3. An Asymmetric but Vital Relationship
Although Pandora is 5 times smaller than Mimas, their interaction reveals how:

Massive moons (like Mimas) structure the system on a large scale (wide rings, divisions).
Small moons (like Pandora) refine the details (narrow ring edges, density waves).

This complementarity explains why Saturn's rings are both stable over millions of years and dynamic on a small scale.

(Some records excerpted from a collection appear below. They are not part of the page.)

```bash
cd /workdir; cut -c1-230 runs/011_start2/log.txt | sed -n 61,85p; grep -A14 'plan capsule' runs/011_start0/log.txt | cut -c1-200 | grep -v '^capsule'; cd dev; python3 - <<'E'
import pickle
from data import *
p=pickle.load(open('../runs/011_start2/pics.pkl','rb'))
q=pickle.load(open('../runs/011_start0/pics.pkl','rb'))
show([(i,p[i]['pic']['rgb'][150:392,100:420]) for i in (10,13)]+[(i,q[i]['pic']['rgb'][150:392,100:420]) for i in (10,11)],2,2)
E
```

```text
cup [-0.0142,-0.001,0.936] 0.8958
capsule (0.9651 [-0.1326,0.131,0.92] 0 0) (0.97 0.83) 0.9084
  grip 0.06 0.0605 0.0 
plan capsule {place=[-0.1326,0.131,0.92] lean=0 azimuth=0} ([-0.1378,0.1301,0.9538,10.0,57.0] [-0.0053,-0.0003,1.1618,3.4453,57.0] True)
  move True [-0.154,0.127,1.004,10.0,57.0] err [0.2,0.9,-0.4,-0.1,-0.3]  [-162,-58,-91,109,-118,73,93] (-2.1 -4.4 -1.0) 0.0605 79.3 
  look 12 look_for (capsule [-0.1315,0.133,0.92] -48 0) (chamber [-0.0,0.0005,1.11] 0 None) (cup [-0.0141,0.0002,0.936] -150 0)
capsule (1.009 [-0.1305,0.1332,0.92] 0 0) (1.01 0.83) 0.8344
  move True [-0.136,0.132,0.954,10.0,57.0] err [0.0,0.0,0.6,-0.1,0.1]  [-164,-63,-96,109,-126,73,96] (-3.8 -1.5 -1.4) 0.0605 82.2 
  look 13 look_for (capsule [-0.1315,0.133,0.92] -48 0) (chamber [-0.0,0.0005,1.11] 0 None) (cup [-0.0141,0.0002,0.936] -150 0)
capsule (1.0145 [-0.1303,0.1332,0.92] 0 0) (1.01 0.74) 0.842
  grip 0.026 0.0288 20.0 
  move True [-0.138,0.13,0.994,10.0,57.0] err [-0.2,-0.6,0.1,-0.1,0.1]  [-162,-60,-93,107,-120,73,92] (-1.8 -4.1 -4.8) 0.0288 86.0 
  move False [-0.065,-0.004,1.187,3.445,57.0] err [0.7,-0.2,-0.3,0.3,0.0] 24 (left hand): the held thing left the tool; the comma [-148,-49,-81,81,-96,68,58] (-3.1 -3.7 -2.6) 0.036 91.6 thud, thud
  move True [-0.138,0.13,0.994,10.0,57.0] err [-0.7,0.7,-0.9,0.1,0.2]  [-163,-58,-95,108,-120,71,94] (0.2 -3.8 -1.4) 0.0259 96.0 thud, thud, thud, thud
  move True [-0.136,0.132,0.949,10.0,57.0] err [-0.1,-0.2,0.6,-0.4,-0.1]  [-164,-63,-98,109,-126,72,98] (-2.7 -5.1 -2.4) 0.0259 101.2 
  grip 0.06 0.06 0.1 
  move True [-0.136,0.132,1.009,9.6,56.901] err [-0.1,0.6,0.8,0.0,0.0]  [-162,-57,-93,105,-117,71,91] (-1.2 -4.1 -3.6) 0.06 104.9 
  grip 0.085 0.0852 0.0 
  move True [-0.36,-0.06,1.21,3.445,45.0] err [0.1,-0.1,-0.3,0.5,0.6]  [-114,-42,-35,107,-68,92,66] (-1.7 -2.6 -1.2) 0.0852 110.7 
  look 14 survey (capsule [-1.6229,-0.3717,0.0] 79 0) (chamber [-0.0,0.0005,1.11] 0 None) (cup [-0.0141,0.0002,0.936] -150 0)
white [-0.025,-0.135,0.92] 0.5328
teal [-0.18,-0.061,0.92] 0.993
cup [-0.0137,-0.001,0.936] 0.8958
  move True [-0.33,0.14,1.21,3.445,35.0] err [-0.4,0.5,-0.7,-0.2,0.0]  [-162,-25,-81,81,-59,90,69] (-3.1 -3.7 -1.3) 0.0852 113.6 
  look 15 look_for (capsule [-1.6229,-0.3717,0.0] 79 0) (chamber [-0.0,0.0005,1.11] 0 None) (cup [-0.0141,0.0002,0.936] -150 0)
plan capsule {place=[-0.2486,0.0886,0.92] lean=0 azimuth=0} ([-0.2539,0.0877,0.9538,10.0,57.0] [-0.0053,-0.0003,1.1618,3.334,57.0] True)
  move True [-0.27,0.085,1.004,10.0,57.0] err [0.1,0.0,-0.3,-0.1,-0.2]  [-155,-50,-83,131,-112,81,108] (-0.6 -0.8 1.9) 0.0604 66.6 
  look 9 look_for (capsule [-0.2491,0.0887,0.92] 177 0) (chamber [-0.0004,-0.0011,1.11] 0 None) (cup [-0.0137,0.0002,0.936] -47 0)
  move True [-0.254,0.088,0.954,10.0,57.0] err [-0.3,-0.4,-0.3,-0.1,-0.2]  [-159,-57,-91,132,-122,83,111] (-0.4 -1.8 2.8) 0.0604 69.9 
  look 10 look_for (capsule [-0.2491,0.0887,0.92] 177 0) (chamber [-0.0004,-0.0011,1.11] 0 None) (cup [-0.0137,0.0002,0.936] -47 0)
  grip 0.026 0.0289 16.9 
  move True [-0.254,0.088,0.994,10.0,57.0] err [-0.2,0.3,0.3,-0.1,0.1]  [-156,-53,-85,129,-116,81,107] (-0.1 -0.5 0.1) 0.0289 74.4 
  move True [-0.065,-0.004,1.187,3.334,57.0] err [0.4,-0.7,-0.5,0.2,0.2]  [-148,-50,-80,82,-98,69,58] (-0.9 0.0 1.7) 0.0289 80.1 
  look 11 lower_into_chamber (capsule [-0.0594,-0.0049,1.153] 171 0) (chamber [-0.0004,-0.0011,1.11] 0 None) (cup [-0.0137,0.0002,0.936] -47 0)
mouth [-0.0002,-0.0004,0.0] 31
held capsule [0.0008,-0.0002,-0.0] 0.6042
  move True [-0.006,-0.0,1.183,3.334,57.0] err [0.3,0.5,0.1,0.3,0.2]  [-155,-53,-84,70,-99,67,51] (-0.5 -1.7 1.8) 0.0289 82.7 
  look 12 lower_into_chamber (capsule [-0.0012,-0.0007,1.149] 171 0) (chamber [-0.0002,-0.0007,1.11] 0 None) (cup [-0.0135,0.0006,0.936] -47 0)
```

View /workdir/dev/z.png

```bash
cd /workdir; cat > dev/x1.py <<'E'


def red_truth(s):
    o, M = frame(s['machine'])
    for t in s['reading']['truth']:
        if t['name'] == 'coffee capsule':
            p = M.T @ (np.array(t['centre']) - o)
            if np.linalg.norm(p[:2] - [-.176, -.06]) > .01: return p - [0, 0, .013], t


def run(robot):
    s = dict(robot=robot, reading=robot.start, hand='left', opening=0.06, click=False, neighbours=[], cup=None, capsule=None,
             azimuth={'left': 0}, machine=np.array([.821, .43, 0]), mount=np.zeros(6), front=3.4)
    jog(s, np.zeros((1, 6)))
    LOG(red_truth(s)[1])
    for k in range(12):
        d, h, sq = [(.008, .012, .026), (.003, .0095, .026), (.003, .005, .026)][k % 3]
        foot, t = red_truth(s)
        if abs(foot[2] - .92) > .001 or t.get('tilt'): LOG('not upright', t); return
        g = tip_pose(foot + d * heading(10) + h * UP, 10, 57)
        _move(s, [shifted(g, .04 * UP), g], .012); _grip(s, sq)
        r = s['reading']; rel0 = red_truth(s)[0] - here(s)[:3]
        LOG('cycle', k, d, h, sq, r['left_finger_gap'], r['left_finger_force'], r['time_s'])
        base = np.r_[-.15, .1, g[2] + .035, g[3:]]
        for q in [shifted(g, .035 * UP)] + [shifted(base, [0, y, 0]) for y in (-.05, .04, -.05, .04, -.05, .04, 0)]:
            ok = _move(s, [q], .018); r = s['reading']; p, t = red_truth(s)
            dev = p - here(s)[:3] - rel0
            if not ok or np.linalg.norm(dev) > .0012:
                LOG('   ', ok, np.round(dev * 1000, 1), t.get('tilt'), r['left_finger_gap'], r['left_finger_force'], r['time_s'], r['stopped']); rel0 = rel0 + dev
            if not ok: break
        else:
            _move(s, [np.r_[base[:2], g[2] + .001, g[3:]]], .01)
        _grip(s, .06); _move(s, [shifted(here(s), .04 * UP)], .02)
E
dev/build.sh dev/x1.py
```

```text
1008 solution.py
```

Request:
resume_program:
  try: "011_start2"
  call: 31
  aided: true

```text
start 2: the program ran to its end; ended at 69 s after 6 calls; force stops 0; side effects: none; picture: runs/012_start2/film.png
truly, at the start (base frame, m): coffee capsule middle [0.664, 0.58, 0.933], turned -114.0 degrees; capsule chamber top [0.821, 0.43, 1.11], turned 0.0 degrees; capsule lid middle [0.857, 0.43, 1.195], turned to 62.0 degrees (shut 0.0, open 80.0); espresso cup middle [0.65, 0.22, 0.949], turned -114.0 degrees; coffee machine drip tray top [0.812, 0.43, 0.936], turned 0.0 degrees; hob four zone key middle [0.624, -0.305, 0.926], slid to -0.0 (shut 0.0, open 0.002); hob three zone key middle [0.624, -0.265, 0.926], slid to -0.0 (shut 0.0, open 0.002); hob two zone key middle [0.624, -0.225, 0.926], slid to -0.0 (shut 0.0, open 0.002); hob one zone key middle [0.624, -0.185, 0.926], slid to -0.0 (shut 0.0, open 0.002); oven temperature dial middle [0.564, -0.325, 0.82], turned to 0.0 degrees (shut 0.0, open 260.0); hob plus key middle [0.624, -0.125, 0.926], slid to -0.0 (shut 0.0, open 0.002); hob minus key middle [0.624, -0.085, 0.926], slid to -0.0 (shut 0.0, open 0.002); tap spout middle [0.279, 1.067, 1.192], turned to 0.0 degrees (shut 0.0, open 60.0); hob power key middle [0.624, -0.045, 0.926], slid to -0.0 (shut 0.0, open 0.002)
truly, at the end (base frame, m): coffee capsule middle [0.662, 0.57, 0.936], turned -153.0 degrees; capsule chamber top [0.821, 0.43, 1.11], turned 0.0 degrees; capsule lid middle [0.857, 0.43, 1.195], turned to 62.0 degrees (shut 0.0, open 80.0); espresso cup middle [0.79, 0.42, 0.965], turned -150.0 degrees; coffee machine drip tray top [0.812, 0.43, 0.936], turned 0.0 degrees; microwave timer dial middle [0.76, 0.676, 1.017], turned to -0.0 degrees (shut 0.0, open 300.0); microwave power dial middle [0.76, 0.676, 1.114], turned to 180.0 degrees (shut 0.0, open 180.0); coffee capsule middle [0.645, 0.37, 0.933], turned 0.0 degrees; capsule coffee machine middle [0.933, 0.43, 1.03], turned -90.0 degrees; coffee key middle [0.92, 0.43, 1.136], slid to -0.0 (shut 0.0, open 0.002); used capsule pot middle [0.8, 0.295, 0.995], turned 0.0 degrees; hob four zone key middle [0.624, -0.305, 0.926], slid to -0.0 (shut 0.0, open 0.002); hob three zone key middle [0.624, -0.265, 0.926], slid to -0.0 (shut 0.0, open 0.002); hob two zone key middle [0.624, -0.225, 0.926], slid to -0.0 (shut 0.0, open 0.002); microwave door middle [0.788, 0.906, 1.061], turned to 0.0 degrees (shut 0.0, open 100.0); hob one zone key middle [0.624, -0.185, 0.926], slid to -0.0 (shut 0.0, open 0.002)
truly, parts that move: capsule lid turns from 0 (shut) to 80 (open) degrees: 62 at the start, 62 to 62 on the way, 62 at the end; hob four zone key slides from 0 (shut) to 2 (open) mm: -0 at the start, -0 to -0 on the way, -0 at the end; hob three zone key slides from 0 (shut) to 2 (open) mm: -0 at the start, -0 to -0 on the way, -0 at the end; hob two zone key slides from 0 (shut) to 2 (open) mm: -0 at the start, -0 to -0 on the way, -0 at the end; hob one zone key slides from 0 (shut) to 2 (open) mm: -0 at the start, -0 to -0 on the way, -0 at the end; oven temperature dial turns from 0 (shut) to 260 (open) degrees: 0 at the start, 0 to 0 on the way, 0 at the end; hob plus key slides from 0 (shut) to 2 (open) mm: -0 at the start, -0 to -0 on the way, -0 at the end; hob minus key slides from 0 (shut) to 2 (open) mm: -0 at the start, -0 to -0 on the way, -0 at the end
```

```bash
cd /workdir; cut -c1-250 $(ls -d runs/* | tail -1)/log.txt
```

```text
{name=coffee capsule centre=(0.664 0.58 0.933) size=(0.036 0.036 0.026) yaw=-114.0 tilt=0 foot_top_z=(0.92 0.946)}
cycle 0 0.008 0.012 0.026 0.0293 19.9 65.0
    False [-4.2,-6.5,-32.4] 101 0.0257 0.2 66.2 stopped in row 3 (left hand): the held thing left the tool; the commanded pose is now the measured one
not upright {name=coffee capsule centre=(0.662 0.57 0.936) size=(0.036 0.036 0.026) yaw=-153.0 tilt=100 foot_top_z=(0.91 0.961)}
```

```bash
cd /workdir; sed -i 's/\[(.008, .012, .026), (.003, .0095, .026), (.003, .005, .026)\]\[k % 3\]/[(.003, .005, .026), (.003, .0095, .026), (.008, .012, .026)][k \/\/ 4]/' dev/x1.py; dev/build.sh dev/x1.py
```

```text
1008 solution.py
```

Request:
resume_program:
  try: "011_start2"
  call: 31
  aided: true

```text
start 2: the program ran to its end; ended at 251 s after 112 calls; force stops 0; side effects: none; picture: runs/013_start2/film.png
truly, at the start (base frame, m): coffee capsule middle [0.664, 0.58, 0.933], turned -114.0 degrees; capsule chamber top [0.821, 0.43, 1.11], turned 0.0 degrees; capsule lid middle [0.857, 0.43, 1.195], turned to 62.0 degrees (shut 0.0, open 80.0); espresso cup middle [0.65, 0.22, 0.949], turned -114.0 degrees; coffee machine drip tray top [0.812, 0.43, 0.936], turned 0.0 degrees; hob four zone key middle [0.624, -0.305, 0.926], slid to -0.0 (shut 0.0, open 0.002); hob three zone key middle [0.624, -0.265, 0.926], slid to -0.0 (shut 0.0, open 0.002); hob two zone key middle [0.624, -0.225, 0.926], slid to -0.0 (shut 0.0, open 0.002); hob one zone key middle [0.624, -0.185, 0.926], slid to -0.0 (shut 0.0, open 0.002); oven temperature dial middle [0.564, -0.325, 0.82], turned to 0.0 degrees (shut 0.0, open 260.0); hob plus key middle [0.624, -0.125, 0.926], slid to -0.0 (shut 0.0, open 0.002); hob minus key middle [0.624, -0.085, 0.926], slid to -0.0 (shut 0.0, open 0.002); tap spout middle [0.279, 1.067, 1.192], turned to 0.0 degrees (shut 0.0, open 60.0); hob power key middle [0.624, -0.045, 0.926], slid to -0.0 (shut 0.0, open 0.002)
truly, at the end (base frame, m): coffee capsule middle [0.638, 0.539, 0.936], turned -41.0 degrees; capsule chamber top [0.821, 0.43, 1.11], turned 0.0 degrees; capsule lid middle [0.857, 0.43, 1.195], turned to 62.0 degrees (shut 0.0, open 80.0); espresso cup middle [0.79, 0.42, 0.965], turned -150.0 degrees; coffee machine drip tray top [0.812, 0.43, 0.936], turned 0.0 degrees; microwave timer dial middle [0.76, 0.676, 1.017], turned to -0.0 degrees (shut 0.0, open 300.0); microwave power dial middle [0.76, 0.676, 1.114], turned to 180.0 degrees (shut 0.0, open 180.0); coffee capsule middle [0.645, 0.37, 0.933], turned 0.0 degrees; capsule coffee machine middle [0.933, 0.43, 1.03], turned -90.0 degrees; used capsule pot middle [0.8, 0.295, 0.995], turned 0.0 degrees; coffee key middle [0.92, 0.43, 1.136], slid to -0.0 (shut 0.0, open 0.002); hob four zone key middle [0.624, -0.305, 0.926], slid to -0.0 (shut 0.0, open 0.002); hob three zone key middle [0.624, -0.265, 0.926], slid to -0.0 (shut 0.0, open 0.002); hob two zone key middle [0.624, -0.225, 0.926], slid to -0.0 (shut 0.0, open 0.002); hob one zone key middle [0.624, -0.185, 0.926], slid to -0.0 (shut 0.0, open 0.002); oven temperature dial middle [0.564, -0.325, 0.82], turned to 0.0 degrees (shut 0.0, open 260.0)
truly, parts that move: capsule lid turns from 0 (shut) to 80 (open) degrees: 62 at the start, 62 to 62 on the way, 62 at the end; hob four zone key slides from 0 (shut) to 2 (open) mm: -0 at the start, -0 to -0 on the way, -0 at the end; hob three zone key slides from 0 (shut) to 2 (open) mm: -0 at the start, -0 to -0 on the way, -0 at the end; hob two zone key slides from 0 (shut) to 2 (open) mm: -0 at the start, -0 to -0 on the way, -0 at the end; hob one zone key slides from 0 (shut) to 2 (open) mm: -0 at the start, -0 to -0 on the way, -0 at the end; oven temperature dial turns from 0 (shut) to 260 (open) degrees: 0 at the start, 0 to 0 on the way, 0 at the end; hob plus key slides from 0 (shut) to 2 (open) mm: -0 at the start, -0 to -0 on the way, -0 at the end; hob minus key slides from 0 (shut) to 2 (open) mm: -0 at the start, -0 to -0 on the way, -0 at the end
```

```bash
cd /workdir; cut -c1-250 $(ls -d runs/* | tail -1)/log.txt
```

Observational Evidence (Cassini mission):

Cassini images showed that spiral waves in the F Ring coincide with Pandora's passages, while the sharp edges of the Cassini Division betray Mimas' influence.
Numerical simulations (Showalter & Burns, 1982) confirm that without Mimas, the ring structure would be much more chaotic, and without Pandora, the F Ring would disperse within decades.

Note:
Although Mimas and Pandora are not in direct resonance, their interaction is a perfect example of a chain of gravitational perturbations in planetary systems. This relationship illustrates how celestial bodies of very different sizes can coexist in dynamic equilibrium, a key principle for understanding the stability of ring systems.